Diversos membros do clero anglicano no paço espiscopal de Montréal em 1874 (foto do Musée MacCord)
Eis um documento inesperadamente rico em pormenores de confecção das vestes talares, então em processo de desacreditação ou abolição nalguns países e instituições culturais do ocidente. Os oito figurantes testemunham o uso de sapatos de cerimónia, meias altas, calções, polainas abotoadas até ao joelho, volta branca e loba de seda preta do tipo anglicano: sotaina curta, assertoada, e sobre esta a quimera ou chamarra. Nesta variante, a chamarra tem mangas incorporadas.


Curso de medicina de MacGill, Canadá, 1883


Aluno com uniforme militar, França, segunda metade do século XIX
Botas de couro, calças compridas com vivo lateral, camisa branca, colete, casaco com peitilho ornamentado por duas carreiras de botões e gola forrada, képi com galão e flor de soutache aplicada na copa


Escolar francês com uniforme de tipo militar, década de 1860


Escolar de Augsburgo, 1899, com pasta de couro, fatinho de marujo e chapéu de palhinha
O uniforme à marujinho com chapéu de palha aparece na mesma altura em escolas e colégios privados na Grã-Bretanha, Alemanha, Brasil, EUA e Canadá. Os armazéns de pronto-a-vestir contribuiram para a popularização dos uniformes escolares através da edição de catálogos ilustrados que podiam ser facilmente reproduzidos por alfaiates e modistas.


Alunos da Chelmsford Charity School, Grã-Bretanha, 1862
A imagem confirma a tendência normalizadora e disciplinadora em prática nos países ocidentais e americanos para a adopção de uniformes militares ou paramilitares nas escolas e colégios de ensino primário e secundário.
De acordo com os valores da época, os alunos deveriam ser instruídos para o trabalho, a disciplina e a ordem. A credibilidade dos asilos, orfanatos, colégios particulares e semelhantes aferia-se através da exibição de fardas que apresentavam as crianças e adolescentes como militares, bombeiros, marujinhos ou polícias em miniatura. Nada melhor do que a imagem do soldadinho de chumbo, perfilhado e alinhado, para a burguesia triunfante construir uma imagem de acreditação, seriedade e igualdade social. Não há lugar a roupas bizarras, remendos ou pés descalços. Contudo, um olhar atento facilmente demonstraria a persistência de subtis desigualdades no padrão textil escolhido, no esmero da confecção ou no metal do relógio de bolso.

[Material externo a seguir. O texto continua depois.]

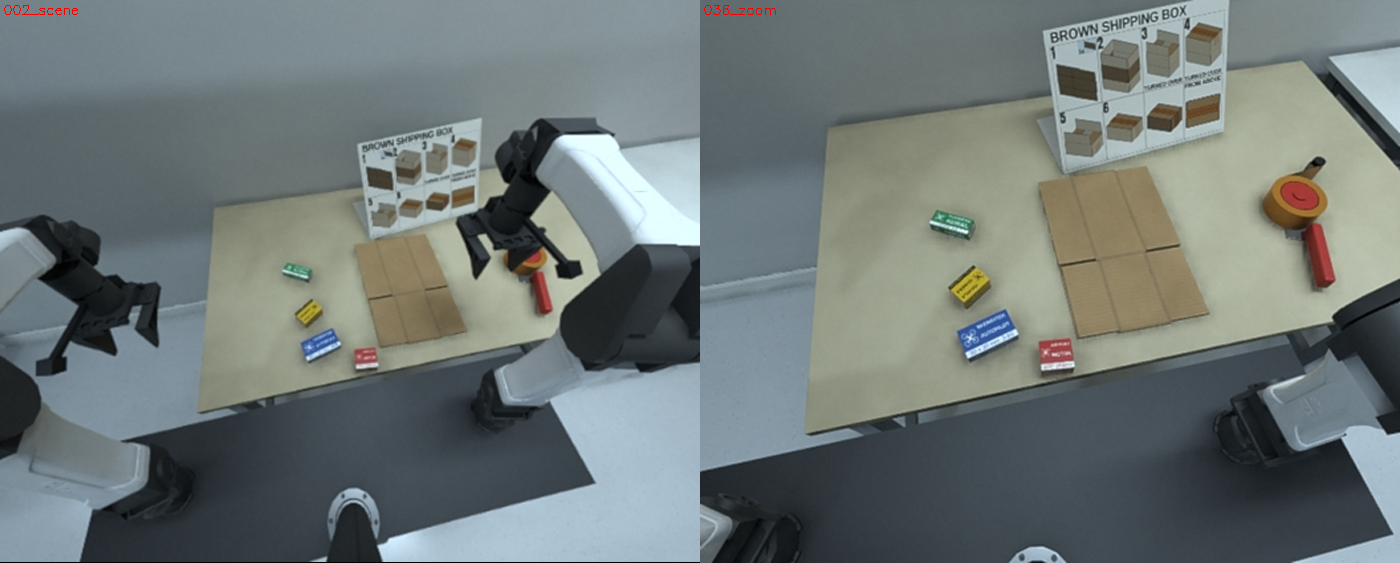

Fotografia de João Meira, docente da Médico-Cirúrgica do Porto que transitou para o quadro da FM/UP a partir de 1911.
Ao contrário da Médico-Cirúrgica de Lisboa que manteve a ornamentação do peito da toga com rosetas e alamares de inspiração militar, a Médico-Cirúrgica do Porto adoptou consgrou rosetas de nós entrançados. No caso da Politécnica, as rosetas chegaram a ser usadas na cor das várias especialidades científicas ministradas. Este ornato foi ainda profusamente usado na toga de advogado de tipo portuense que caíu progressivamente em desuso desde a década de 1950.
Meira parece confirmar a presença de laço branco.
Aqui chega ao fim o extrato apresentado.